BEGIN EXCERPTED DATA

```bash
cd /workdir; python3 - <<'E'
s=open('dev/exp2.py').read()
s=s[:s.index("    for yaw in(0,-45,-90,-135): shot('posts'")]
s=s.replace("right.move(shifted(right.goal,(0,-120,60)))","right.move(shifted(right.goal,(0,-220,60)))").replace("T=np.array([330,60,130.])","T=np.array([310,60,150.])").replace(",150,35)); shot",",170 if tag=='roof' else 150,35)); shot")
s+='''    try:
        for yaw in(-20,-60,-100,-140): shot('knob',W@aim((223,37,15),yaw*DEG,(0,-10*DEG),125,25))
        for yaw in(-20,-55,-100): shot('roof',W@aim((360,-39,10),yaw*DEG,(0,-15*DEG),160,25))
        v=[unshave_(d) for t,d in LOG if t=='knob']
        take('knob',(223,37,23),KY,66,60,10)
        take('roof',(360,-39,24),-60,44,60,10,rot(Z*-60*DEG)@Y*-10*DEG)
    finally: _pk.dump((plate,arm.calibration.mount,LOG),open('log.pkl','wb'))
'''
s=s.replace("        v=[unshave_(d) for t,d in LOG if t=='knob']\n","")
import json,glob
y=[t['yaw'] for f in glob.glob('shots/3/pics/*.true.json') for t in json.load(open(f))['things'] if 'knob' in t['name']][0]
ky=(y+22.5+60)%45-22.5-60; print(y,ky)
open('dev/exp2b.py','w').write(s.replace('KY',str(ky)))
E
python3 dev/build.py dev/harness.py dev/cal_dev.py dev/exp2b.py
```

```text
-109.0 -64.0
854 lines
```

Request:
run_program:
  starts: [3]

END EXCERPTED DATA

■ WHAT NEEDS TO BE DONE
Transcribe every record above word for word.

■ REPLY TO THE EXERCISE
```bash
cd /workdir; python3 - <<'E'
s=open('dev/exp2.py').read()
s=s[:s.index("    for yaw in(0,-45,-90,-135): shot('posts'")]
s=s.replace("right.move(shifted(right.goal,(0,-120,60)))","right.move(shifted(right.goal,(0,-220,60)))").replace("T=np.array([330,60,130.])","T=np.array([310,60,150.])").replace(",150,35)); shot",",170 if tag=='roof' else 150,35)); shot")
s+='''    try:
        for yaw in(-20,-60,-100,-140): shot('knob',W@aim((223,37,15),yaw*DEG,(0,-10*DEG),125,25))
        for yaw in(-20,-55,-100): shot('roof',W@aim((360,-39,10),yaw*DEG,(0,-15*DEG),160,25))
        v=[unshave_(d) for t,d in LOG if t=='knob']
        take('knob',(223,37,23),KY,66,60,10)
        take('roof',(360,-39,24),-60,44,60,10,rot(Z*-60*DEG)@Y*-10*DEG)
    finally: _pk.dump((plate,arm.calibration.mount,LOG),open('log.pkl','wb'))
'''
s=s.replace("        v=[unshave_(d) for t,d in LOG if t=='knob']\n","")
import json,glob
y=[t['yaw'] for f in glob.glob('shots/3/pics/*.true.json') for t in json.load(open(f))['things'] if 'knob' in t['name']][0]
ky=(y+22.5+60)%45-22.5-60; print(y,ky)
open('dev/exp2b.py','w').write(s.replace('KY',str(ky)))
E
python3 dev/build.py dev/harness.py dev/cal_dev.py dev/exp2b.py
```

```text
-109.0 -64.0
854 lines
```

Request:
run_program:
  starts: [3]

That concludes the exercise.